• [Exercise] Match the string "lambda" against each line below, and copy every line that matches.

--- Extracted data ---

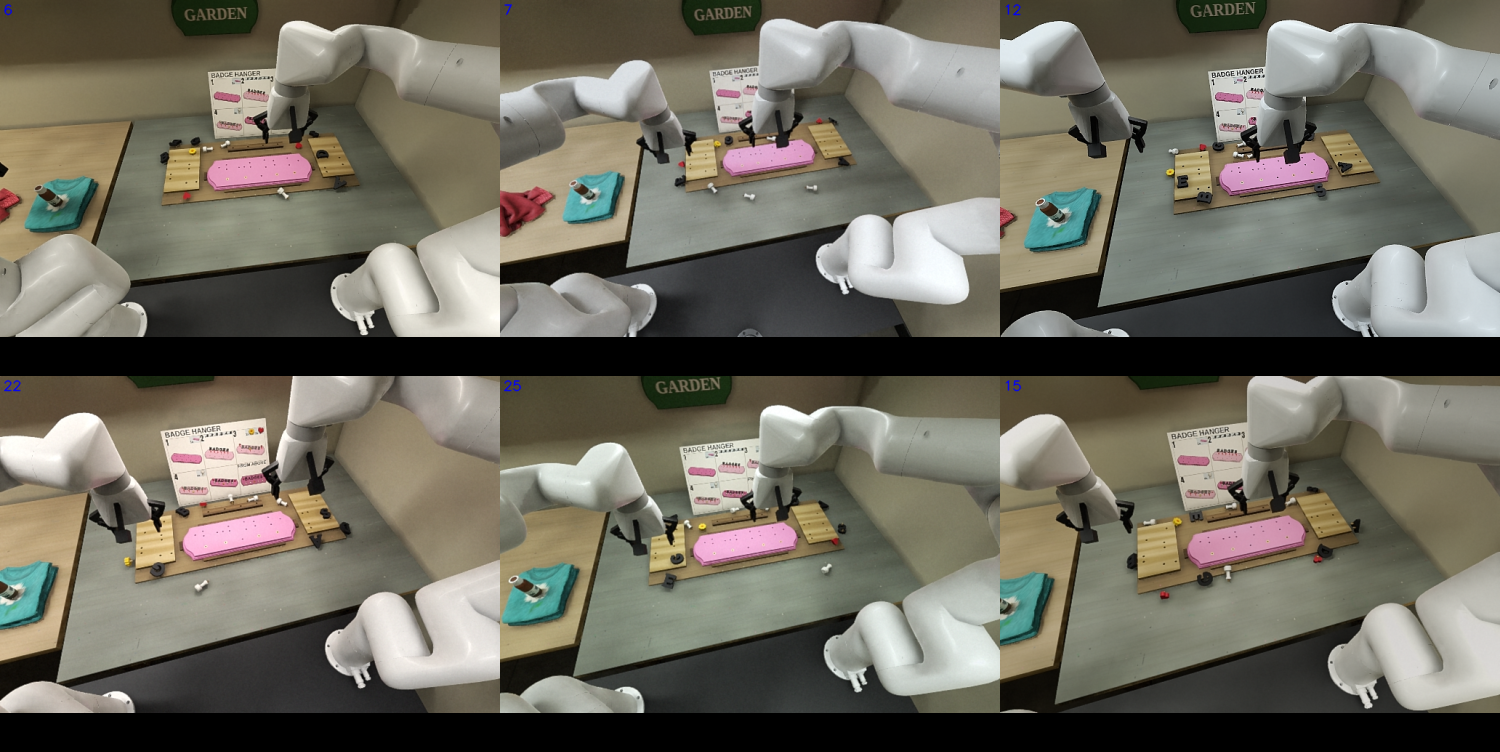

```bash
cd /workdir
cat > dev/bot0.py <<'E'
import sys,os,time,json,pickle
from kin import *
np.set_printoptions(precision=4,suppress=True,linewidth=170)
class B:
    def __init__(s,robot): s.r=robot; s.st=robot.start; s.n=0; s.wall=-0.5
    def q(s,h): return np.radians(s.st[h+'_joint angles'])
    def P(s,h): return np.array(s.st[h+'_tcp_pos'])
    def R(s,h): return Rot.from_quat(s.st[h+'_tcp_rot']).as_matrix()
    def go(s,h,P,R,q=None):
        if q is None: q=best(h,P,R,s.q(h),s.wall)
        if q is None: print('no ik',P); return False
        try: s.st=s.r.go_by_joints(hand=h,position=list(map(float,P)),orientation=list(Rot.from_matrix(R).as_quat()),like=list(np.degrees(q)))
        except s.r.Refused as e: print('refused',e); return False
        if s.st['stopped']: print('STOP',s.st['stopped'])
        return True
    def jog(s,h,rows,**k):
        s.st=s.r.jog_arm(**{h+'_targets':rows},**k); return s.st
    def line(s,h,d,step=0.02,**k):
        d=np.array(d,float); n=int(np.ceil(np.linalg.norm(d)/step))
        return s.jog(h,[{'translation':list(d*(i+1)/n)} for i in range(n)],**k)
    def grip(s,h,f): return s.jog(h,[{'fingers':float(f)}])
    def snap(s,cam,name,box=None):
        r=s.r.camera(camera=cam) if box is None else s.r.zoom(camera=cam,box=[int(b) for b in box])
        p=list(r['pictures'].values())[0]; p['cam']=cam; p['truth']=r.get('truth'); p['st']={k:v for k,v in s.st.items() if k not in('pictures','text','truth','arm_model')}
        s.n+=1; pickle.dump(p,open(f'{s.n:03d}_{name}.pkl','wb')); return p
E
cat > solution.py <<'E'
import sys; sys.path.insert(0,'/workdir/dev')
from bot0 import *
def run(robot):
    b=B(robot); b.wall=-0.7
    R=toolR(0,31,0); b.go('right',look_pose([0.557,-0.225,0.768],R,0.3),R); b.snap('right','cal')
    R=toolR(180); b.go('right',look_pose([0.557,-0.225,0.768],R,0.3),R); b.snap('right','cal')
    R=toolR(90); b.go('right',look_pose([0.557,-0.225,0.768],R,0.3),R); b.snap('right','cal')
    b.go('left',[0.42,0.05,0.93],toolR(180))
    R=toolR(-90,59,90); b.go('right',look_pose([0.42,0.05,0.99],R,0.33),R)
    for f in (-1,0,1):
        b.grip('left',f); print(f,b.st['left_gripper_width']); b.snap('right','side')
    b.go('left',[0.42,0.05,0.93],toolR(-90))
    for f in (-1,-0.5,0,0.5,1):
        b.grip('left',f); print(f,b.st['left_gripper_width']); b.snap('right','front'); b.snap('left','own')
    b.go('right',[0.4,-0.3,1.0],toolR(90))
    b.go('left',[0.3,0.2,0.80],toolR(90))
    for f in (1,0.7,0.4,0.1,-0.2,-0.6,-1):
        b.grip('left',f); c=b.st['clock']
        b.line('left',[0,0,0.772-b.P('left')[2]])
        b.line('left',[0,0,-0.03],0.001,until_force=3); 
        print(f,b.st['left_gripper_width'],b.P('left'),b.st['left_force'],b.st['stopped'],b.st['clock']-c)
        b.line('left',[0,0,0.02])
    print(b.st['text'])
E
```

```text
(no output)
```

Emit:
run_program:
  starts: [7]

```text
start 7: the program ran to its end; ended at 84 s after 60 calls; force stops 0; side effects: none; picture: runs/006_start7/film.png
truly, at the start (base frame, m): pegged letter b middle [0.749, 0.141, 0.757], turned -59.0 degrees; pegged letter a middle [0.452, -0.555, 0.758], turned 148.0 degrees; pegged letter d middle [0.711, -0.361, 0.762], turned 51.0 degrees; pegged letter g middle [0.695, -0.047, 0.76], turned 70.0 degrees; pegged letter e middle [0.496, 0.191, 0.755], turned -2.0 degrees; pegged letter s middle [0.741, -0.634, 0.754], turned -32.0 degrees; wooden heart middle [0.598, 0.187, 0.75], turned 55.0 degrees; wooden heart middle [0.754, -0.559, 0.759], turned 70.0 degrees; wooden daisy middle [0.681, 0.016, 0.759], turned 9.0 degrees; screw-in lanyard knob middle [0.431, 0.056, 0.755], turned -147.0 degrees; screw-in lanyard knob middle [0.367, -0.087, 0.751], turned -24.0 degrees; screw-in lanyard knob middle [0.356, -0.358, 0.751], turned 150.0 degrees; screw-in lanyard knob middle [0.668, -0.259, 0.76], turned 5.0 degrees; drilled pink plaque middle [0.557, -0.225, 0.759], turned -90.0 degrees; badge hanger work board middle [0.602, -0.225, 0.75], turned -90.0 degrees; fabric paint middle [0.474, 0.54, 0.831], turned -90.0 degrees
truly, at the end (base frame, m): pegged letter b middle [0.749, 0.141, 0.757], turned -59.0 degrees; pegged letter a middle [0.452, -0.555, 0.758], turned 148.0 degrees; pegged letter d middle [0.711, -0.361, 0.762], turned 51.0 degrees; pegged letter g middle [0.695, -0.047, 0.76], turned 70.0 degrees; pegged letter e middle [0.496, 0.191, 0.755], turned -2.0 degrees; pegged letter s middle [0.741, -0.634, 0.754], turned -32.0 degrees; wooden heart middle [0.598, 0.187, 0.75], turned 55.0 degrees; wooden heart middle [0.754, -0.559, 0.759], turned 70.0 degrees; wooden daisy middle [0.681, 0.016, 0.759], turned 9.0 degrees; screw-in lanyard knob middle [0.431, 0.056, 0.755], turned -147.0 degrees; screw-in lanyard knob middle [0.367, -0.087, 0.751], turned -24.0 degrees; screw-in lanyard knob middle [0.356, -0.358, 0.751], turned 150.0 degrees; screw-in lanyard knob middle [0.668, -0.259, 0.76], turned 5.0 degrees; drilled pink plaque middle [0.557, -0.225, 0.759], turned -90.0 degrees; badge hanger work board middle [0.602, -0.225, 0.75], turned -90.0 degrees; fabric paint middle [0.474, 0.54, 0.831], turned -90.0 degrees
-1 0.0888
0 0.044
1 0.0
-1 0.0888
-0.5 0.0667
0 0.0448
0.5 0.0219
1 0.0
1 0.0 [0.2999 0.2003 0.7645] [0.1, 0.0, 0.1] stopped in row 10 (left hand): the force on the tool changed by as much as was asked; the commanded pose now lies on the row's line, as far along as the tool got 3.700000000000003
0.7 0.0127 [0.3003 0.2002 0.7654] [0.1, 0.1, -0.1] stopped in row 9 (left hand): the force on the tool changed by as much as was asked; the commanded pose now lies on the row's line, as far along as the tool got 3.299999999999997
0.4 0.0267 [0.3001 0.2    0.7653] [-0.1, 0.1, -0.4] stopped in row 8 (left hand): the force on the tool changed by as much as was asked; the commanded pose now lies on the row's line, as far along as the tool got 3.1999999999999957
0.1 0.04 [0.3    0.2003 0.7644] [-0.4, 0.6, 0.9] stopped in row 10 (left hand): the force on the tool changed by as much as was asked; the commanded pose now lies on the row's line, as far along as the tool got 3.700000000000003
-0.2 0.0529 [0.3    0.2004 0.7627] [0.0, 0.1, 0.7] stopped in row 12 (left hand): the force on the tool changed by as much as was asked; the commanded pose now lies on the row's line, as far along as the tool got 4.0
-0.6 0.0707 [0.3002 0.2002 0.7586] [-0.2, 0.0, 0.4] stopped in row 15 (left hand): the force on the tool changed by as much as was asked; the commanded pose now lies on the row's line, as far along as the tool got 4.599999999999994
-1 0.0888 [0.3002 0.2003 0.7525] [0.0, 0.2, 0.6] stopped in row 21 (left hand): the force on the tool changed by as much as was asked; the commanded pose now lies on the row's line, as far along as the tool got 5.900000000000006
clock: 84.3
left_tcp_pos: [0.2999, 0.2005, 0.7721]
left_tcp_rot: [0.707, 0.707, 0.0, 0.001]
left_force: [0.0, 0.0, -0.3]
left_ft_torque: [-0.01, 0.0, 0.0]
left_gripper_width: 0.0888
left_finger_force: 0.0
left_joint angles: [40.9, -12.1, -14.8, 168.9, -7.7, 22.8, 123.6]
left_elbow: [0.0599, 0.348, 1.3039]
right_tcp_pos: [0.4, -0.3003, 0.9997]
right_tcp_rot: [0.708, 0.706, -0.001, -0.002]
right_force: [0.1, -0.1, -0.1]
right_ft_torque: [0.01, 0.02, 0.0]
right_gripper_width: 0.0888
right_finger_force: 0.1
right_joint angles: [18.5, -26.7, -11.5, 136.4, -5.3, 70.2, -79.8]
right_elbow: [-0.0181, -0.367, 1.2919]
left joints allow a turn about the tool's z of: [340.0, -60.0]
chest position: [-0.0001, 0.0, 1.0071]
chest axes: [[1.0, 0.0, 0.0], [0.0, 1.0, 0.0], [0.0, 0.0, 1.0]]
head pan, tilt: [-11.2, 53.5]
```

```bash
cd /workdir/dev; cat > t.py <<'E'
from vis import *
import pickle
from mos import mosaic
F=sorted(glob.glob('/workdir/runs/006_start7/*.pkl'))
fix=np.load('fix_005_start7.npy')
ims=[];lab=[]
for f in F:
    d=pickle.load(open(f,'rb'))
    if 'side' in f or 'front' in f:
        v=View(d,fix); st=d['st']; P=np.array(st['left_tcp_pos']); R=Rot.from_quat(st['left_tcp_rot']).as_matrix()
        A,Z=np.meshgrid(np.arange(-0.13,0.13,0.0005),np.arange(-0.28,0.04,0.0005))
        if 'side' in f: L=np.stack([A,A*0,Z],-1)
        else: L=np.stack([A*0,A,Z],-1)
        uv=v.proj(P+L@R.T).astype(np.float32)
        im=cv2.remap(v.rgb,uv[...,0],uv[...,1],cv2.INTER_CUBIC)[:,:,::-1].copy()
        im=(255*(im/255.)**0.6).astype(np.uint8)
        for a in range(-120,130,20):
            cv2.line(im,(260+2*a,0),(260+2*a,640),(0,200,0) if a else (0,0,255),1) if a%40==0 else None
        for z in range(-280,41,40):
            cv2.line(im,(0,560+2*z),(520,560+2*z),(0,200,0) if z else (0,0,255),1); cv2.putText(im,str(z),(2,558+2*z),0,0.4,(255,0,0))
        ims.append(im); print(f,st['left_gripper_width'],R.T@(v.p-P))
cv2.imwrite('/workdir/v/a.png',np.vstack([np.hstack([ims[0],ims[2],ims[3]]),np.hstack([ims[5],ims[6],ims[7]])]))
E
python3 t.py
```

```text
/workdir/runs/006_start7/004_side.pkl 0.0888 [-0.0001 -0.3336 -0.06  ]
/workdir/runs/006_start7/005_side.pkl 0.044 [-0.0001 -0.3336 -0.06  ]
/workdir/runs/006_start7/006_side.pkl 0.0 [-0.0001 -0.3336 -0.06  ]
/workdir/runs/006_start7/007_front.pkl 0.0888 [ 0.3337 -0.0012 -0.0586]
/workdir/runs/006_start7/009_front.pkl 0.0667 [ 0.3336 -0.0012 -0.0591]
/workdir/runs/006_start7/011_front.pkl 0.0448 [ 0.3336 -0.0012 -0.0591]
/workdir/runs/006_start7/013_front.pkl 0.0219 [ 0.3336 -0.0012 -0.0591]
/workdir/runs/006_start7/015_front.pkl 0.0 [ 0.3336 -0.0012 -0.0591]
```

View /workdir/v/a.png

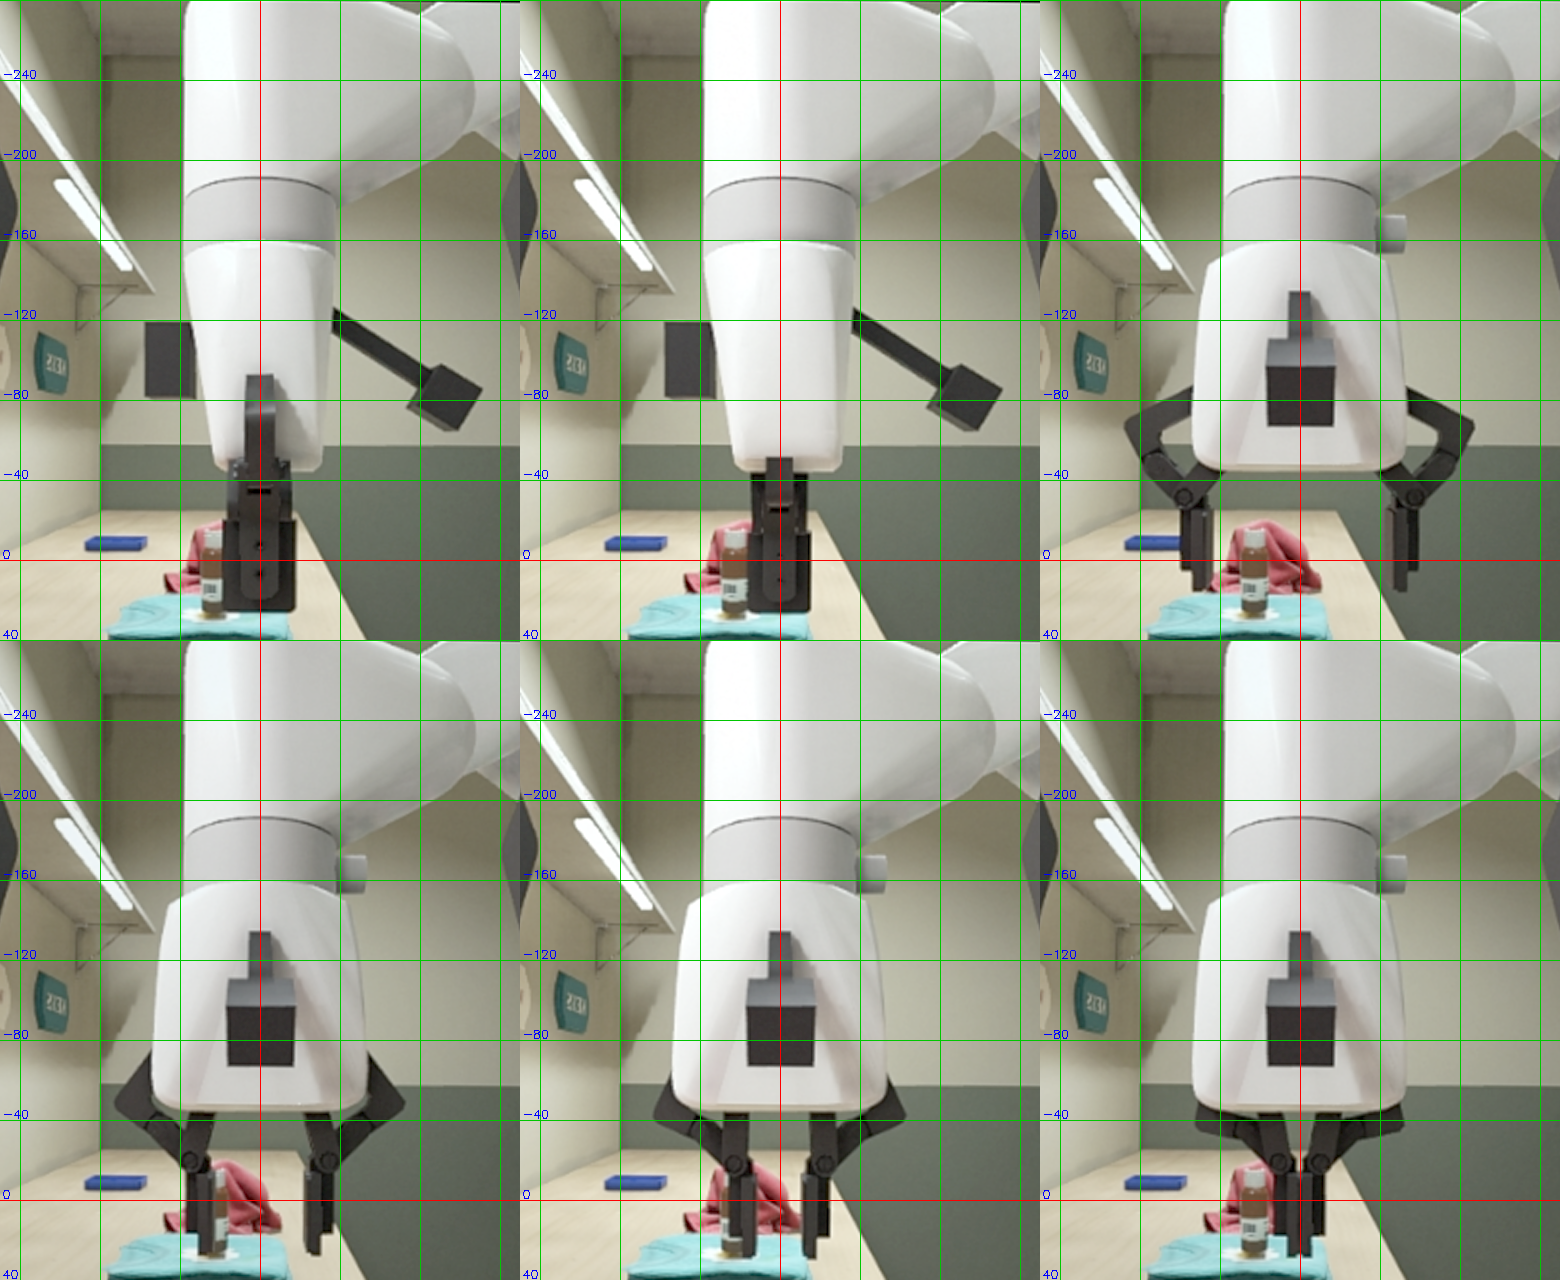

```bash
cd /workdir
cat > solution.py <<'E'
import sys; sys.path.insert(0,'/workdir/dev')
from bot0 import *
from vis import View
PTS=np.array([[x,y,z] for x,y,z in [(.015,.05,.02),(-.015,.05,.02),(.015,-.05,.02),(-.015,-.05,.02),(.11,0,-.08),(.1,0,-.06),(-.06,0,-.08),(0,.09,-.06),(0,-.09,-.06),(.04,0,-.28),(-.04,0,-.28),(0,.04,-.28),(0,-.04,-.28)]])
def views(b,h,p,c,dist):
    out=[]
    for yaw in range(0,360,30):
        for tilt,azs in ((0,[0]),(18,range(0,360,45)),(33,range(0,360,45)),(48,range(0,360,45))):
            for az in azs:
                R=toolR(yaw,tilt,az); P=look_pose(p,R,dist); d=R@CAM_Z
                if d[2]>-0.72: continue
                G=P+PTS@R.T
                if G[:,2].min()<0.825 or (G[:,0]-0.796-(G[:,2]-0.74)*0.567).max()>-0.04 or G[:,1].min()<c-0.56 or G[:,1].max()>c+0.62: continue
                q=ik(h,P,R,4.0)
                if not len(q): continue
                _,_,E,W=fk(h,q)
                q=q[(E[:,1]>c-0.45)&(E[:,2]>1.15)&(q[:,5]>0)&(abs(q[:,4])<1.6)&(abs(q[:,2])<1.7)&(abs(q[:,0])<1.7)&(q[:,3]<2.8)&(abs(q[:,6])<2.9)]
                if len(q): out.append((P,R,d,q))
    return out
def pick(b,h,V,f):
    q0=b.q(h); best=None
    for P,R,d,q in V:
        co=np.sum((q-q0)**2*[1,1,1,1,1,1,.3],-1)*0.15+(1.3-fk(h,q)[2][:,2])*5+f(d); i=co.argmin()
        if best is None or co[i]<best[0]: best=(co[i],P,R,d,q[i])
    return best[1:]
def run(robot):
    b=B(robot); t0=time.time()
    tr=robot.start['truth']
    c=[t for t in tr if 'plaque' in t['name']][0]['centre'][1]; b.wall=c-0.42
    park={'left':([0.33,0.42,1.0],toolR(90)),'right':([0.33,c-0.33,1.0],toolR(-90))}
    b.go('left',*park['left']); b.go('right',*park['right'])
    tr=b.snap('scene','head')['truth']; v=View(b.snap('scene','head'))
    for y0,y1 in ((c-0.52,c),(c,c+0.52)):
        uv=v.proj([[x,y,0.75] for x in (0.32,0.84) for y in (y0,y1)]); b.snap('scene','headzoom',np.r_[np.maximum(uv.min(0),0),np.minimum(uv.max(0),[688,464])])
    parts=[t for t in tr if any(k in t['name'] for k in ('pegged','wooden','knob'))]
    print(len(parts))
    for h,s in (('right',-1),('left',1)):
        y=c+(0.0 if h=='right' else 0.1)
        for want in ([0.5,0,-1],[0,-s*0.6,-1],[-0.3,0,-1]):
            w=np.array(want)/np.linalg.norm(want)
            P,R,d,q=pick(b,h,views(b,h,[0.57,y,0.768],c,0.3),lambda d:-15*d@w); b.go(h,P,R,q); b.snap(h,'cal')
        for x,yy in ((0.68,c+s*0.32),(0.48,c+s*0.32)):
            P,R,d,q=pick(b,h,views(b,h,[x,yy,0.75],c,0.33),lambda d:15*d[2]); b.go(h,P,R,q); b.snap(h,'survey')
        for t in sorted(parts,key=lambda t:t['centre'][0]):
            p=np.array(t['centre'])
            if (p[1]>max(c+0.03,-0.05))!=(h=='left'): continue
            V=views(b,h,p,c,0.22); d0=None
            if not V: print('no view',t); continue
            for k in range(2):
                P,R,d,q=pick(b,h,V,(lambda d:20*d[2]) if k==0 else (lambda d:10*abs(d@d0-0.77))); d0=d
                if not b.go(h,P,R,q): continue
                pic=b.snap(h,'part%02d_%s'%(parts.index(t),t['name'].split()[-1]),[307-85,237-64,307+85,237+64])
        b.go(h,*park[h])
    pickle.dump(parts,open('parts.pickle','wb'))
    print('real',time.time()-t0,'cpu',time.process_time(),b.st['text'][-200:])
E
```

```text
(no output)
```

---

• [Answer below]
            P,R,d,q=pick(b,h,views(b,h,[0.57,y,0.768],c,0.3),lambda d:-15*d@w); b.go(h,P,R,q); b.snap(h,'cal')
            P,R,d,q=pick(b,h,views(b,h,[x,yy,0.75],c,0.33),lambda d:15*d[2]); b.go(h,P,R,q); b.snap(h,'survey')
        for t in sorted(parts,key=lambda t:t['centre'][0]):
                P,R,d,q=pick(b,h,V,(lambda d:20*d[2]) if k==0 else (lambda d:10*abs(d@d0-0.77))); d0=d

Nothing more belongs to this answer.